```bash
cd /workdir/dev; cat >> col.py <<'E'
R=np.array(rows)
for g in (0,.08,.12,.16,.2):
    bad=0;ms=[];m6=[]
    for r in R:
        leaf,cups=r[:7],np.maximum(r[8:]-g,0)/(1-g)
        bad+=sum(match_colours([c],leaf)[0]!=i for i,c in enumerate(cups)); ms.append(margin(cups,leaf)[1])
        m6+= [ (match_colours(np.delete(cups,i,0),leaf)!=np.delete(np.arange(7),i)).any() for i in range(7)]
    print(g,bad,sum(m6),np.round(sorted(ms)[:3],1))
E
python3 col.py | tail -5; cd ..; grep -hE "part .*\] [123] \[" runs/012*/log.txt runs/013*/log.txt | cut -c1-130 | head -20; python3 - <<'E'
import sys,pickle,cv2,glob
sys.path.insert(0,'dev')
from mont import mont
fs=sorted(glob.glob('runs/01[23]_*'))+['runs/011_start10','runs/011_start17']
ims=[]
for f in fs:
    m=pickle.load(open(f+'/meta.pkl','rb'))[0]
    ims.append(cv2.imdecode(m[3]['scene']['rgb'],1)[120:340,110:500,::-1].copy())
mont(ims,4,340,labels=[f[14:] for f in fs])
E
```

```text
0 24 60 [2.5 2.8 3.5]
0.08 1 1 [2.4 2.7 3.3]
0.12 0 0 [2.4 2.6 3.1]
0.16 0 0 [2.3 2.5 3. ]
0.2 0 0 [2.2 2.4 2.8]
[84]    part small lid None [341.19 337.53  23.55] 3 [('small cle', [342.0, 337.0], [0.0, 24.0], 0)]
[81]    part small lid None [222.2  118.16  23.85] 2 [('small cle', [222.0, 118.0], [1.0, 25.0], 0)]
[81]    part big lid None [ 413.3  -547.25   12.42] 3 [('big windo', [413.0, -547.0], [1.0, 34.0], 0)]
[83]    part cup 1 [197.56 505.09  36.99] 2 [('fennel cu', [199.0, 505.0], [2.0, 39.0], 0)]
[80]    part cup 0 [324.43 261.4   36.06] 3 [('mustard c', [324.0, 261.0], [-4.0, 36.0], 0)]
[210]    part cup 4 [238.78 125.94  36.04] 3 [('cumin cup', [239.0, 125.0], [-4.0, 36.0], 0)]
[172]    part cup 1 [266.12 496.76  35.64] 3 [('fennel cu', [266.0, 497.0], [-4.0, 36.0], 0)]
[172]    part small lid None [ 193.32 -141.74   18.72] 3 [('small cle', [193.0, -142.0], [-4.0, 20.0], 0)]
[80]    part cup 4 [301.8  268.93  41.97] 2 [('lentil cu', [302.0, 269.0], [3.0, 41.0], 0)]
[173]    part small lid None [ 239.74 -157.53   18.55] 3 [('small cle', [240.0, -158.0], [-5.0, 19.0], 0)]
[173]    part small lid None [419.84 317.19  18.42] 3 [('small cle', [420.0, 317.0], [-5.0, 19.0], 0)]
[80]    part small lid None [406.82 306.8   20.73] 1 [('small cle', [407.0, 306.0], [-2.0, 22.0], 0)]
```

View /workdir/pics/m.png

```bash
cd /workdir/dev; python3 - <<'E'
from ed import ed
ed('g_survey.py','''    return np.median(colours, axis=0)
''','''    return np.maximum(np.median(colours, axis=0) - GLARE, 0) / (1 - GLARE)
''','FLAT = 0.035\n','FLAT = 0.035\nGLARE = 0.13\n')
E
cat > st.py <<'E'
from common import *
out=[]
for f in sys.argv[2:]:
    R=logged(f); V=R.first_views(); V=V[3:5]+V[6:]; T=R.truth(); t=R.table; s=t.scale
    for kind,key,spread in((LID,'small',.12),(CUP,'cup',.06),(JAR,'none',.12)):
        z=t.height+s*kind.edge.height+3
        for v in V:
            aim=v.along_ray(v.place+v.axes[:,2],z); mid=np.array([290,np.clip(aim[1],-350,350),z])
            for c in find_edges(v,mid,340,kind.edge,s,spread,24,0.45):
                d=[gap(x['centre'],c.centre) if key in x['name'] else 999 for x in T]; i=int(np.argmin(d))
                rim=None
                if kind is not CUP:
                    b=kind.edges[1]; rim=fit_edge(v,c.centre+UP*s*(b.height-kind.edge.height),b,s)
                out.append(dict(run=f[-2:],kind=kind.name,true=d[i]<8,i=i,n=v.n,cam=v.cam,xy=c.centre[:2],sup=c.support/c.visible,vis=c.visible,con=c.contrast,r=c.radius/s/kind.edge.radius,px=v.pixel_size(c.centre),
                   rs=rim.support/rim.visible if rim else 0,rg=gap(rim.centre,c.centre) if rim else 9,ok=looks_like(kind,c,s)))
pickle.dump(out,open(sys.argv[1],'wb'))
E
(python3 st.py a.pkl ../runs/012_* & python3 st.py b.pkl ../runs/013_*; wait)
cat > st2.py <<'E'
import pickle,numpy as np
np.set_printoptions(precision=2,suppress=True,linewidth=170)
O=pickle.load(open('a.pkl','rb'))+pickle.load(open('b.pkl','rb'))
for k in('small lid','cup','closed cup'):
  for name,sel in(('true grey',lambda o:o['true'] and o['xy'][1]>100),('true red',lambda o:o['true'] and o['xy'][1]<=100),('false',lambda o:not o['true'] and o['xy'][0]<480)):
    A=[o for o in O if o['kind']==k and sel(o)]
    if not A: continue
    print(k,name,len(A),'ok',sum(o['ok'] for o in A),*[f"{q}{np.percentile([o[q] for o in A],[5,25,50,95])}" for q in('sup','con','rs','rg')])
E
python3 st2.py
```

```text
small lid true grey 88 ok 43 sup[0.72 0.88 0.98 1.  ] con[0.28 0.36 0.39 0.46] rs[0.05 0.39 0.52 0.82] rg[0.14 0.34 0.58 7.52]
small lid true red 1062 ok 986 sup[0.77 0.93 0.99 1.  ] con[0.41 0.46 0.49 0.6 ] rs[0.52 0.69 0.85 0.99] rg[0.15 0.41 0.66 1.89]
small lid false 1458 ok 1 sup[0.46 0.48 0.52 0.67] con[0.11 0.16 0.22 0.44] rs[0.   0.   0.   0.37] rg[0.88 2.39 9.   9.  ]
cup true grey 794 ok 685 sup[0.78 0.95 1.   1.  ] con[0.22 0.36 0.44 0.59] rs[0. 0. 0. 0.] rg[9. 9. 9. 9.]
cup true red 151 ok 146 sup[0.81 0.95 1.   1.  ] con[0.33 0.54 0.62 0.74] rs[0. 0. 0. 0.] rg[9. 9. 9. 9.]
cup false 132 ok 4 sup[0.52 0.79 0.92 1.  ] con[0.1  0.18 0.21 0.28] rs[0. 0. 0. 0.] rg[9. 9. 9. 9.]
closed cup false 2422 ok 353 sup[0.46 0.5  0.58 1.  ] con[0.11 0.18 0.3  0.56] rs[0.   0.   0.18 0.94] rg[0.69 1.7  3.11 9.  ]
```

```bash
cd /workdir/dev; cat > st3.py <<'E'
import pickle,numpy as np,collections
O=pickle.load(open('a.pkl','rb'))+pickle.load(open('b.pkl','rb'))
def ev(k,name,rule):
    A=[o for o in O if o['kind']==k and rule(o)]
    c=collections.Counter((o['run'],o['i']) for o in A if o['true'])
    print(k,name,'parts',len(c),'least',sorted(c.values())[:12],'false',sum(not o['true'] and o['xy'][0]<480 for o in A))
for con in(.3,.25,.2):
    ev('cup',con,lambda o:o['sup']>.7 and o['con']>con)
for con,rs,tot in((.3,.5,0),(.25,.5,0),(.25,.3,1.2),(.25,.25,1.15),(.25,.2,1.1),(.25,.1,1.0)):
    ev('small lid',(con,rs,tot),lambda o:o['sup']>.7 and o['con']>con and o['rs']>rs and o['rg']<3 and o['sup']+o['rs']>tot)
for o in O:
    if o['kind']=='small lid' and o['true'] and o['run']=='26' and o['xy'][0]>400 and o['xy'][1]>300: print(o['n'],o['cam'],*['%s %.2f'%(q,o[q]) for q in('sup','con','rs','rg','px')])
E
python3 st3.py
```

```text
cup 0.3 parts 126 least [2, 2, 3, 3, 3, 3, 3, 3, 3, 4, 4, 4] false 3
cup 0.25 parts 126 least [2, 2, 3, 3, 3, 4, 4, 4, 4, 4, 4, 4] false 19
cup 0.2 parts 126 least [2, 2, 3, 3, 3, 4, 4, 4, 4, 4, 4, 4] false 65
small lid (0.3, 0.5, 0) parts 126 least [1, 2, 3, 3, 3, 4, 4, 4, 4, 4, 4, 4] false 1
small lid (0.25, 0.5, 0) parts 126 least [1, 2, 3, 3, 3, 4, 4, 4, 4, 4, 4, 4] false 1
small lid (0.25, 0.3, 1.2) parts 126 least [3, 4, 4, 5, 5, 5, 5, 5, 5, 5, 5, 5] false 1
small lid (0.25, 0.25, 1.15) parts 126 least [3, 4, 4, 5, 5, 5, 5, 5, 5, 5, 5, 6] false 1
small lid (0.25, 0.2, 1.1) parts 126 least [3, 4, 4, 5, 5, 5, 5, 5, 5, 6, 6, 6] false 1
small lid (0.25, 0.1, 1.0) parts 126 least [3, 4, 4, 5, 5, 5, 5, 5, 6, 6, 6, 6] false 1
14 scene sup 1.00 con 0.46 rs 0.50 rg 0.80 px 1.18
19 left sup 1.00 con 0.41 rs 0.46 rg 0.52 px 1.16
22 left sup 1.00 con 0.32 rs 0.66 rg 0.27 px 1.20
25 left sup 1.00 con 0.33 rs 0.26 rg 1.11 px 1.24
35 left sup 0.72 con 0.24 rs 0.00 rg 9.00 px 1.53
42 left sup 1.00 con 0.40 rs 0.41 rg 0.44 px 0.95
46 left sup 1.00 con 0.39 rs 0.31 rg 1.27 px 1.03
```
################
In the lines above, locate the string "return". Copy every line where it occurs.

ed('g_survey.py','''    return np.median(colours, axis=0)
''','''    return np.maximum(np.median(colours, axis=0) - GLARE, 0) / (1 - GLARE)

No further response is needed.